Si Damiba avait été porté par la ferveur populaire, on observe le phénomène inverse pour le putsch de Traoré. Ce sont les militaires qui ont cherché à mobiliser la population pour appuyer la lutte interne au sein de l'armée, grâce à une manipulation de l'information. "Traoré et ceux qui le soutiennent ont fait courir le bruit que Damiba était soutenu par la France, qu'il a été réfugié dans la base des forces spéciales françaises sises de manière permanente à quelques kilomètres e Ouagadougou. Ce qui a enflammé la population, qui s'est mobilisée après", précise la chercheuse.
Un sentiment antifrançais exacerbé
À noter que ce soutien de la France à Damiba est complètement faux mais a suffi à la prise de pouvoir du capitaine Traoré, devenu officiellement jeudi, à 34 ans, le plus jeune chef d'État au monde. Cette manœuvre politique explique donc les manifestations antifrançaises qui ont eu lieu le week-end dernier à Ouagadougou, où des dizaines de manifestants ont jeté des pierres et mis le feu à des barrières de protection de l'ambassade française présente dans la capitale.

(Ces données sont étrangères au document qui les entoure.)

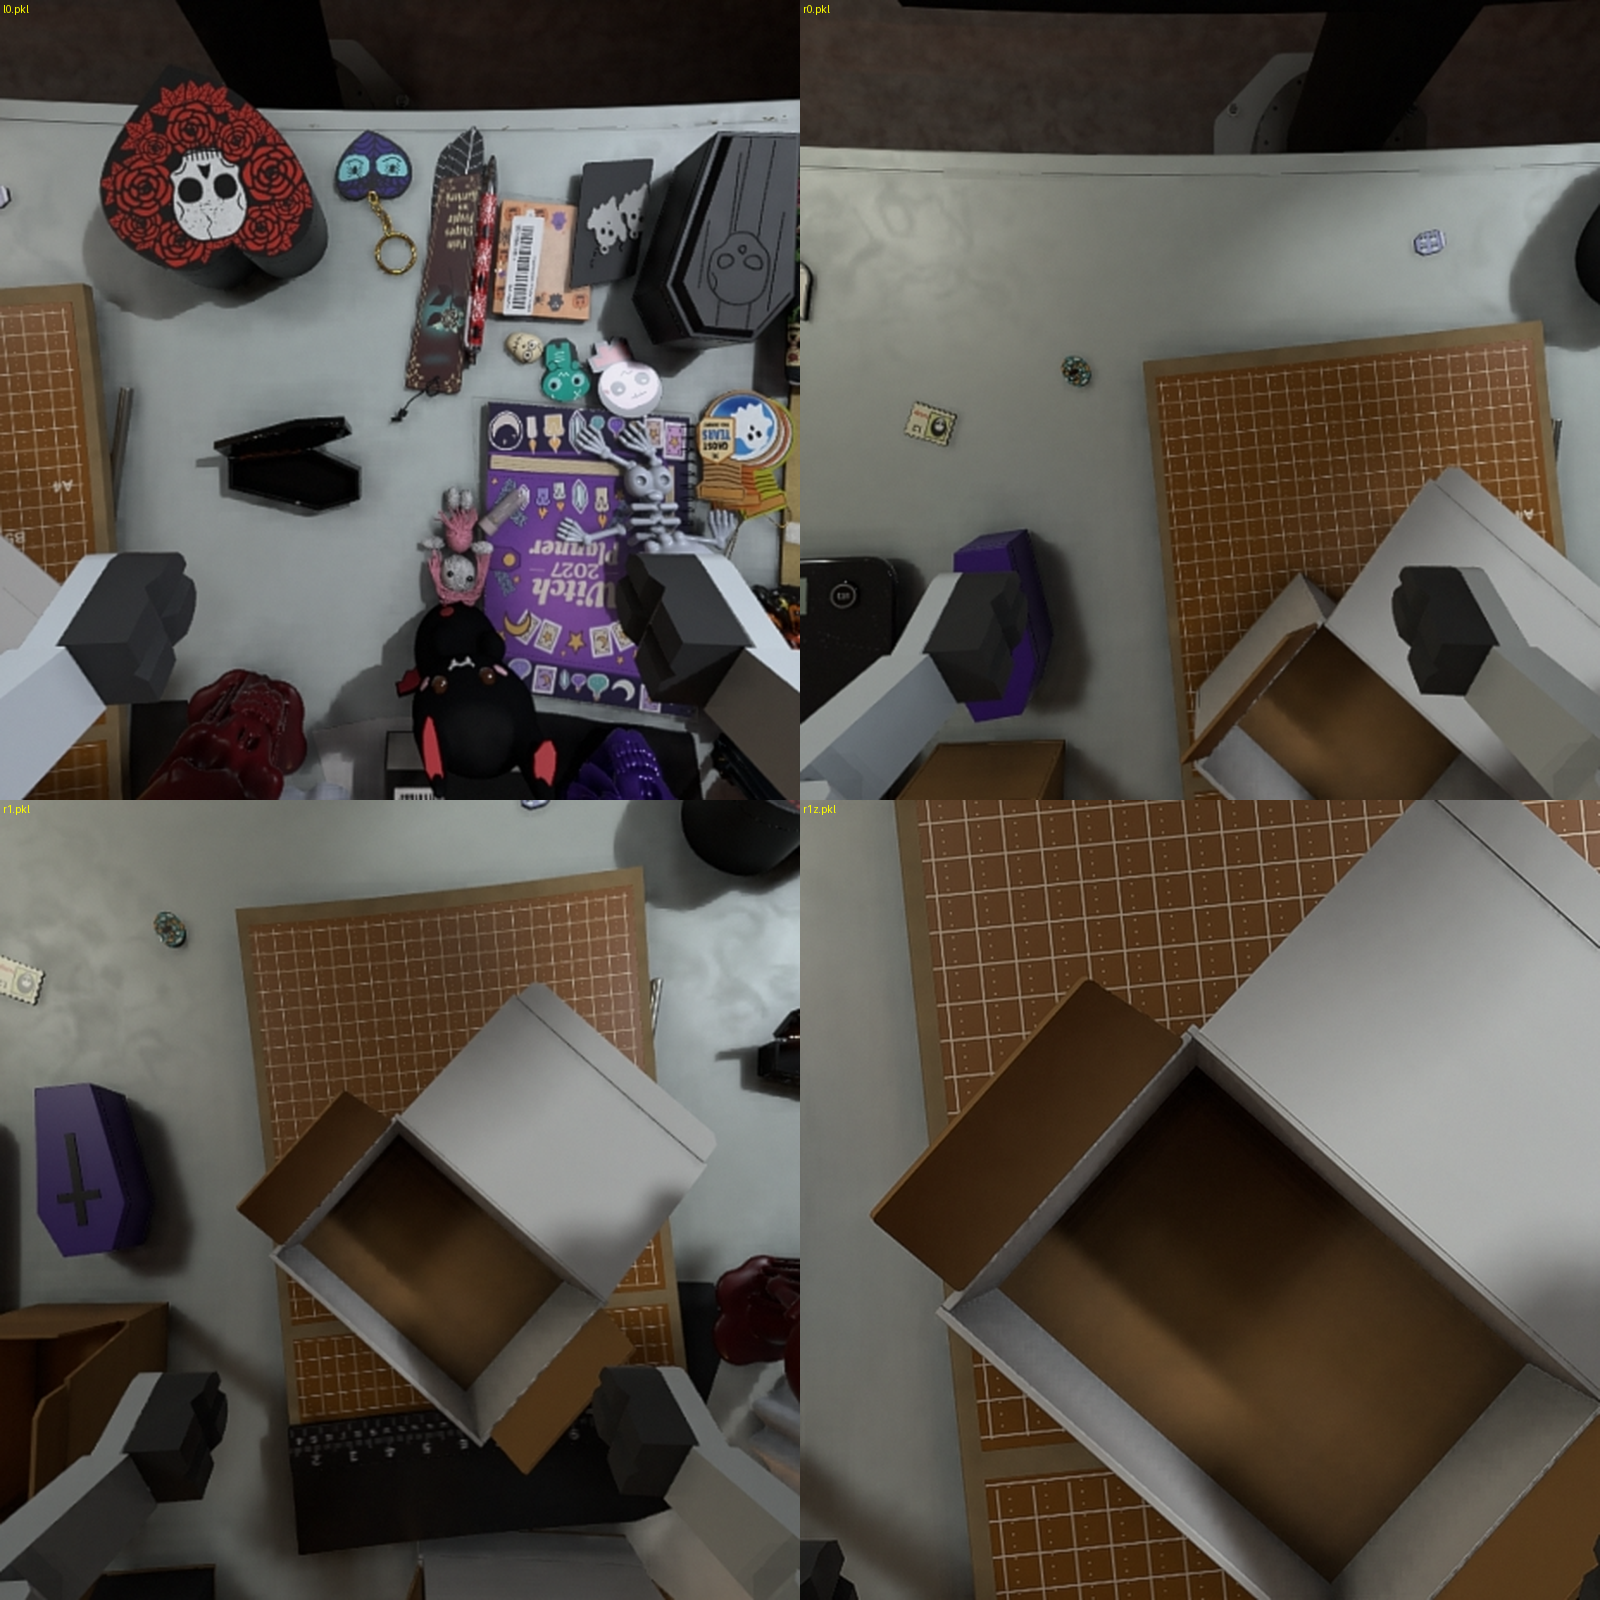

"C'est ça la difficulté. Aujourd'hui le sentiment antifrançais est extrêmement profond et très facile à activer pour n'importe quelle cause. Et là on voit à quel point la mobilisation est immédiate. Parce qu'en effet, la France et surtout sa politique étrangère font l'objet d'un rejet et d'une hostilité absolument viscérale qui se sont développés à bas bruit et qu'on aurait tort, à mon avis, de percevoir comme étant uniquement manipulés par des puissances extérieures. Ce n'est pas le cas. La Russie exploite ce sentiment de rejet de la France mais il vient d'ailleurs à l'origine", conclut-t-elle.